There’s a potentially major shift happening in the New York baseball pecking order, or at least how the Mets are perceived after more than six decades as an often-lovable underdog.
Since the Mets’ 1962 arrival as an expansion team, the team has generally held a lesser stature compared to the crosstown Yankees, owners of the most championships in major North American men’s pro sports. Head-to-head, the dichotomy is even more stark, with the Yankees’ 27 titles far outdistancing the Mets’ two, including a victory in their only head-to-head World Series matchup in 2000.
The Mets’ 15-year, $765 million deal for Juan Soto, though, resets the dynamic in many respects. The pact not only set a new record for the largest player deal in sports history but also beat out the Yankees’ top offer of $760 million over 16 years.
No longer can the Mets be seen as a scrappy upstart. They are backed by MLB’s richest team owner in Steve Cohen, who in his four-year ownership tenure already had made the Mets a top-spending club across the league. To that end, industry sources said it was Cohen who was a key driver in completing the Soto deal, along with president of baseball operations David Stearns.
“The goal actually wasn’t to beat the Yankees, even if that happens,” said a source close to the Soto negotiations. “It was to get past the Dodgers.”
Even before the historic pact with Soto, there was already change in the air surrounding the Mets as they advanced this year to the National League Championship Series. During the regular season and subsequent playoff run, the team largely shed a more downcast and fatalistic vibe that had infected the franchise—particularly during the often-embattled ownership reign of Fred Wilpon—and embraced a distinct sense of joy, in part through numerous viral intersections with pop culture.
With the Soto deal, the Mets are poised to lose money for the foreseeable future, sources said. But the signing is expected to elevate the entire franchise, both on and off the field, and advance the Mets’ pursuit of their first title since 1986.
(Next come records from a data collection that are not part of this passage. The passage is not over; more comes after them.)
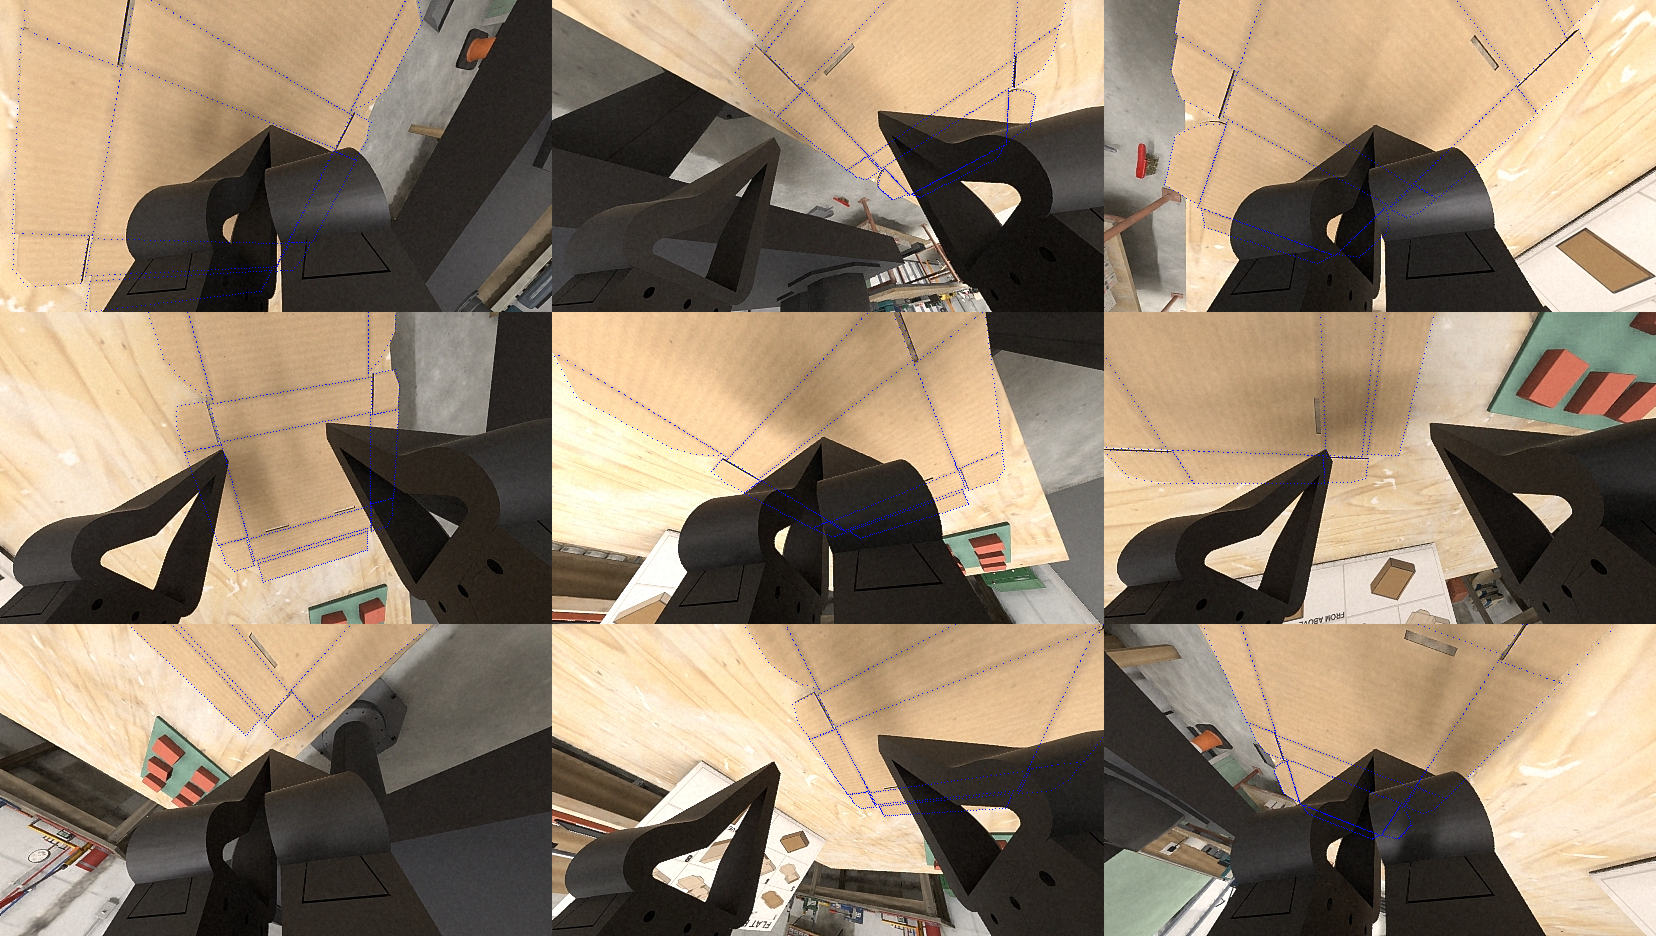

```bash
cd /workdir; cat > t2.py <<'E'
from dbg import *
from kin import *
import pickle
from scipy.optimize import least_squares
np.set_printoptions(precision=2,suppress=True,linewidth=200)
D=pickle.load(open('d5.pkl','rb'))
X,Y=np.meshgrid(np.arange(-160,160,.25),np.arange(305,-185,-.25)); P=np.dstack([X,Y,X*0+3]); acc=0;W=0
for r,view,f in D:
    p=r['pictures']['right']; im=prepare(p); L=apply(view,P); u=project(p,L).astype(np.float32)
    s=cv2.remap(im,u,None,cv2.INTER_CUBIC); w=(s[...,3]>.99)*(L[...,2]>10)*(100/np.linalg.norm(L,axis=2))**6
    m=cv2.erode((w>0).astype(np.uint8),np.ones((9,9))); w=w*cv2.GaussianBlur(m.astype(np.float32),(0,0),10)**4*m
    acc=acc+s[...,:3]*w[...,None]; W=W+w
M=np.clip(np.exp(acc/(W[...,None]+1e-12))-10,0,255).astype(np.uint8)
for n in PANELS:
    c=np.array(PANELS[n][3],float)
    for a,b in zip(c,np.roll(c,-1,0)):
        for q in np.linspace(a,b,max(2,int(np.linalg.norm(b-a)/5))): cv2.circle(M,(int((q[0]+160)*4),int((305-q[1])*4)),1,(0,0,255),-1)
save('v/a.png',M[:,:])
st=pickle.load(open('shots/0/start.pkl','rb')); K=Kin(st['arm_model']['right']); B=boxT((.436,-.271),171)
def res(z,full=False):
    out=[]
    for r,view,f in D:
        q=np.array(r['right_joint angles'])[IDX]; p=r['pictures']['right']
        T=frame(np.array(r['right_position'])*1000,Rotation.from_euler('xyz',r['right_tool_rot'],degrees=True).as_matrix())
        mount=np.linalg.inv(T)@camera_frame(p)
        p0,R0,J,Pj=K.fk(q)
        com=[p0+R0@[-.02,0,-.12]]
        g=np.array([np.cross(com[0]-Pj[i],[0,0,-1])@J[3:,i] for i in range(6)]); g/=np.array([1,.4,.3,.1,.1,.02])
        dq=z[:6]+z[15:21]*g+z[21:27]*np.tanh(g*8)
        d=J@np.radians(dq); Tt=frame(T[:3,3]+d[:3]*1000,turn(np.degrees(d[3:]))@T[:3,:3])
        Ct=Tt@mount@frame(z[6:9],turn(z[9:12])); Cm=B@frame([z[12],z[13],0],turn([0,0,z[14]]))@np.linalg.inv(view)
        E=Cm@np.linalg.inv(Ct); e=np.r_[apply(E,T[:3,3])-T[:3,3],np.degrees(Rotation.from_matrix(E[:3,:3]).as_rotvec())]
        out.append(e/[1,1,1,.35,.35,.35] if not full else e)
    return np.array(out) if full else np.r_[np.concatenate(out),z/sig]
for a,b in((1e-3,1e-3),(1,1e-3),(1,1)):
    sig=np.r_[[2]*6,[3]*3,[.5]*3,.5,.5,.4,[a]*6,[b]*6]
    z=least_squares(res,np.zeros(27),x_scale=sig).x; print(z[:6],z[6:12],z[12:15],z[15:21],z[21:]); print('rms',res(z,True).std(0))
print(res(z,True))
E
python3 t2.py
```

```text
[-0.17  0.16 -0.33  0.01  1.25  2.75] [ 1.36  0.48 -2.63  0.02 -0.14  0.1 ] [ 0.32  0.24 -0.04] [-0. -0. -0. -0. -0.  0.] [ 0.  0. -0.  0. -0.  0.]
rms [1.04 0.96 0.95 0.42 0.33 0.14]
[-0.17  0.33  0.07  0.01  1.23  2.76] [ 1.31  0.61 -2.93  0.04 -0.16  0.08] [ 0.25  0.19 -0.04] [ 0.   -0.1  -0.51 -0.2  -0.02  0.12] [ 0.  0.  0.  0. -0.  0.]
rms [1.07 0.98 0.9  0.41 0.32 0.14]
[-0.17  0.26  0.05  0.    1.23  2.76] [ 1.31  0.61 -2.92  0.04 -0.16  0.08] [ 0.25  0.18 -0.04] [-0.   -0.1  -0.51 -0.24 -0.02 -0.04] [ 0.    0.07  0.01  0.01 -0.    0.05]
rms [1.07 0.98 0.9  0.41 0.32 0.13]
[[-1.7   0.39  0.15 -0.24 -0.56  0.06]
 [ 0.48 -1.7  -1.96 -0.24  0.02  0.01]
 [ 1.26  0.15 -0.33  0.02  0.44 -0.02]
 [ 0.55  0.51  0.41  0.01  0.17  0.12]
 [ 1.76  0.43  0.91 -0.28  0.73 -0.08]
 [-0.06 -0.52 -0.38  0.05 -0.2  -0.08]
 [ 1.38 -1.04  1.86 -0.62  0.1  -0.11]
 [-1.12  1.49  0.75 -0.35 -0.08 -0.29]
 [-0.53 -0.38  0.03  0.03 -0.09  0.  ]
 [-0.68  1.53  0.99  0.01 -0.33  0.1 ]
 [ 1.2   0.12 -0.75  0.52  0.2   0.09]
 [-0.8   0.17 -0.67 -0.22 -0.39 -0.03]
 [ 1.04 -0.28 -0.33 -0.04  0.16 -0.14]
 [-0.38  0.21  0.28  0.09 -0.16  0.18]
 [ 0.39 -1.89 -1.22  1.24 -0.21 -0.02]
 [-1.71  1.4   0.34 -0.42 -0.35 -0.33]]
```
“This deal certainly isn’t going to change his lifestyle, or his philanthropy,” a source said of Cohen, referring to the more than $1.2 billion donated through the owner’s personal foundation.
Money for Wilpon
The Mets’ former owner is also poised to reap sizable rewards from the Soto agreement. Sterling Equities, the company controlled by Wilpon and brother-in-law Saul Katz, has retained a majority equity stake in SportsNet New York, the club’s regional sports network, and it was not included in Cohen’s 2020 deal to buy the club for more than $2.4 billion.
Even in a significantly challenged environment for all regional sports networks, SNY is likely to see a substantial uptick in viewership and advertising in 2025 due to Soto’s arrival, and perhaps in carriage deals, too.